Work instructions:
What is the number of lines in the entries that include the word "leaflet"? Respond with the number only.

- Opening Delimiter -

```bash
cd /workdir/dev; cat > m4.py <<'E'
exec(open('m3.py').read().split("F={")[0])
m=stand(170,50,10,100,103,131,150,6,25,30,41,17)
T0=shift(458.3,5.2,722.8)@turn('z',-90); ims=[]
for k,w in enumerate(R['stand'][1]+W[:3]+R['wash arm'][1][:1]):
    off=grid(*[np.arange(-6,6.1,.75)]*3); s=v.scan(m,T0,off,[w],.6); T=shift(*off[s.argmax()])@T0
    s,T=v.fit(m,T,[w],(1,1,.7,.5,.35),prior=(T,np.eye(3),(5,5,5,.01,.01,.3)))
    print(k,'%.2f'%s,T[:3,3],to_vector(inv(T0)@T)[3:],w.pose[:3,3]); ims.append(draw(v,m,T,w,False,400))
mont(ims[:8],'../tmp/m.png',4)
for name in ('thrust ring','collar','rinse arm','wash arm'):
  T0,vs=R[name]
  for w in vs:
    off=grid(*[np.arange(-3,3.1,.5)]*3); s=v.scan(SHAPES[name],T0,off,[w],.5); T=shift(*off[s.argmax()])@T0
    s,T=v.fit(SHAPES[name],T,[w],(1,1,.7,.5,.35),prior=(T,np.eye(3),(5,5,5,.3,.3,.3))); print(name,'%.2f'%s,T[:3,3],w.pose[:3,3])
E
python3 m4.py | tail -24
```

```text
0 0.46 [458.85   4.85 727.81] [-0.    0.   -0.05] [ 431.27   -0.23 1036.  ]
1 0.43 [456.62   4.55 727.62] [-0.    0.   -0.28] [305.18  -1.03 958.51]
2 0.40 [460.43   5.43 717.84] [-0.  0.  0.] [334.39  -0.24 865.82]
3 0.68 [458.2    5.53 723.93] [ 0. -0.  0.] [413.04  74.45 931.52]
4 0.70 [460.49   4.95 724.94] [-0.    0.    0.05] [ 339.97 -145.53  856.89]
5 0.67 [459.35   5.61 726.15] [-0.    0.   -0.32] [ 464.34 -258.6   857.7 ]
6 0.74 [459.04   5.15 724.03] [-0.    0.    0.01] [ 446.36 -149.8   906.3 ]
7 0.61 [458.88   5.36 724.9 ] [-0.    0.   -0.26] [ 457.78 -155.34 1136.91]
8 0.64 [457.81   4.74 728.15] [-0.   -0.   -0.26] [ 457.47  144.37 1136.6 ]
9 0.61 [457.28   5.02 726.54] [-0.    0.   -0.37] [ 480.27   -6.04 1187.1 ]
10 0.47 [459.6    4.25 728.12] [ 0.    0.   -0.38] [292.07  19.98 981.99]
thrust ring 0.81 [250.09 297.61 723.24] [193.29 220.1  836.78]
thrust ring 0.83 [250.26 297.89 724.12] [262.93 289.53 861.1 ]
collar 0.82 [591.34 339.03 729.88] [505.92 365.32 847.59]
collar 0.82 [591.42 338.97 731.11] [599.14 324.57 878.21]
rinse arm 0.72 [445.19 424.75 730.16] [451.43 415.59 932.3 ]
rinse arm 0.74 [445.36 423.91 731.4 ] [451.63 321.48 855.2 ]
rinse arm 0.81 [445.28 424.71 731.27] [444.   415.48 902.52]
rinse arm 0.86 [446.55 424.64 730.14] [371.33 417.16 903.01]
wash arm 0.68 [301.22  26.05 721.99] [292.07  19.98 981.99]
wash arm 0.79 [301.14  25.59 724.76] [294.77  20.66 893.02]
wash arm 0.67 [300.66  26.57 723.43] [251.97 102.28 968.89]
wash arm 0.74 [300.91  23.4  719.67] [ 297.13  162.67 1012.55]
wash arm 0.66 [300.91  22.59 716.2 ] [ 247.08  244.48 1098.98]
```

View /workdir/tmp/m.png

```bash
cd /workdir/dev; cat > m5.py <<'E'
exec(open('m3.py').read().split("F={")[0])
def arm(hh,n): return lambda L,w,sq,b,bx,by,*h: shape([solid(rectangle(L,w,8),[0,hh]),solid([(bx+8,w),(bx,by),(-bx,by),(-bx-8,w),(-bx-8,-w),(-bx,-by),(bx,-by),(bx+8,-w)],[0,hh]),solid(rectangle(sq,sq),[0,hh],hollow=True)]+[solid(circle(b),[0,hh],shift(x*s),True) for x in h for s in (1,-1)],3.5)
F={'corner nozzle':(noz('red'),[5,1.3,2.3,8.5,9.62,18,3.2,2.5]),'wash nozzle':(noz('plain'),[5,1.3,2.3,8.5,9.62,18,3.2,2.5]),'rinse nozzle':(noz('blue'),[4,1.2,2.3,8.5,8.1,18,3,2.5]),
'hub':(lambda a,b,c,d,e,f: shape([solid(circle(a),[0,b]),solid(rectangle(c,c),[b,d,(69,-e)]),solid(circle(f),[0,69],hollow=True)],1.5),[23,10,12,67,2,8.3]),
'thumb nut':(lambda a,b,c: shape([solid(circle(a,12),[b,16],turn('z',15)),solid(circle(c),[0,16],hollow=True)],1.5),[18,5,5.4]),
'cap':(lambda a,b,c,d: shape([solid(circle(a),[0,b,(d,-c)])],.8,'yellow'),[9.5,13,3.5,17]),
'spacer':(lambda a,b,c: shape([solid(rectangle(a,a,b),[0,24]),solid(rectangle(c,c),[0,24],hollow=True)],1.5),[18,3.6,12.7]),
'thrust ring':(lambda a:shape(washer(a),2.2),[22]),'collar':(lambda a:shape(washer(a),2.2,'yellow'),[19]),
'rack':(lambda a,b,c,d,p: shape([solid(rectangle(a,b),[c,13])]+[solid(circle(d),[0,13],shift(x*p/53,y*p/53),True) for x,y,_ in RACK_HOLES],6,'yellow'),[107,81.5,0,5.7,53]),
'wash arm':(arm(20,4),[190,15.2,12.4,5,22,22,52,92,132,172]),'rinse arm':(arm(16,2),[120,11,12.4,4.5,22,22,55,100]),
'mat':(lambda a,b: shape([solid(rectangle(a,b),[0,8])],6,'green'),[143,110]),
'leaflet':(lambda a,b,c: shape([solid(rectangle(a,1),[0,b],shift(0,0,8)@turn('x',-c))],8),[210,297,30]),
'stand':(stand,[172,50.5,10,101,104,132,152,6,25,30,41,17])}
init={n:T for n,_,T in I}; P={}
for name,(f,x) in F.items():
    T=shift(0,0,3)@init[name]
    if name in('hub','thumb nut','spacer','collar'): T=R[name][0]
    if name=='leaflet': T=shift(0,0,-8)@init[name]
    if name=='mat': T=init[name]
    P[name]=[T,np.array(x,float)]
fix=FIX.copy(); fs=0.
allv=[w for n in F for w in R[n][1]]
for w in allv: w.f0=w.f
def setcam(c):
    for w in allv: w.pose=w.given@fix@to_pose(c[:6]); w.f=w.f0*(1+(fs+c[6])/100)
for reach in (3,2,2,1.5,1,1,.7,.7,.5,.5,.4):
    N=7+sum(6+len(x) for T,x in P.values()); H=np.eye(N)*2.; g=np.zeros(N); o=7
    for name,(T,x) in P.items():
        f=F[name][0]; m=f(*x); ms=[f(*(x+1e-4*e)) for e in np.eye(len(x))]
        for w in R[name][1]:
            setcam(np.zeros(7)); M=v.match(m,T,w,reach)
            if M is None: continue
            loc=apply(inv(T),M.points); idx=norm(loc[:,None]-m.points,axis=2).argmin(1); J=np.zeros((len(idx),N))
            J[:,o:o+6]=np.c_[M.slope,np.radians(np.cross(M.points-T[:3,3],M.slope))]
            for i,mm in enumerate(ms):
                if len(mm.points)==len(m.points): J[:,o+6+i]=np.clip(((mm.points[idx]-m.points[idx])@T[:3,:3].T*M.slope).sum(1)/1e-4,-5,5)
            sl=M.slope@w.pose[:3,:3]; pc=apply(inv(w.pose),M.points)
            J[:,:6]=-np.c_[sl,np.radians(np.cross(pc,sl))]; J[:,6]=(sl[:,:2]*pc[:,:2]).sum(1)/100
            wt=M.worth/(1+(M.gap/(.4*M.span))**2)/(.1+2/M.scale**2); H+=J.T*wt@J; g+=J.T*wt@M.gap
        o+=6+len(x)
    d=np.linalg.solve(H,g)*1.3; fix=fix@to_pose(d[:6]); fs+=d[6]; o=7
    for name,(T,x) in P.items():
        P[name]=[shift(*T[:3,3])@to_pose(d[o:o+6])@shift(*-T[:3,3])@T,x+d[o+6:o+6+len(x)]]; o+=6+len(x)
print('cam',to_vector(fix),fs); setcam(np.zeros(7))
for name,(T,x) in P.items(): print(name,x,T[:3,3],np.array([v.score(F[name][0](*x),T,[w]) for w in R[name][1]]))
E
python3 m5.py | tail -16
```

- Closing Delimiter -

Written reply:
2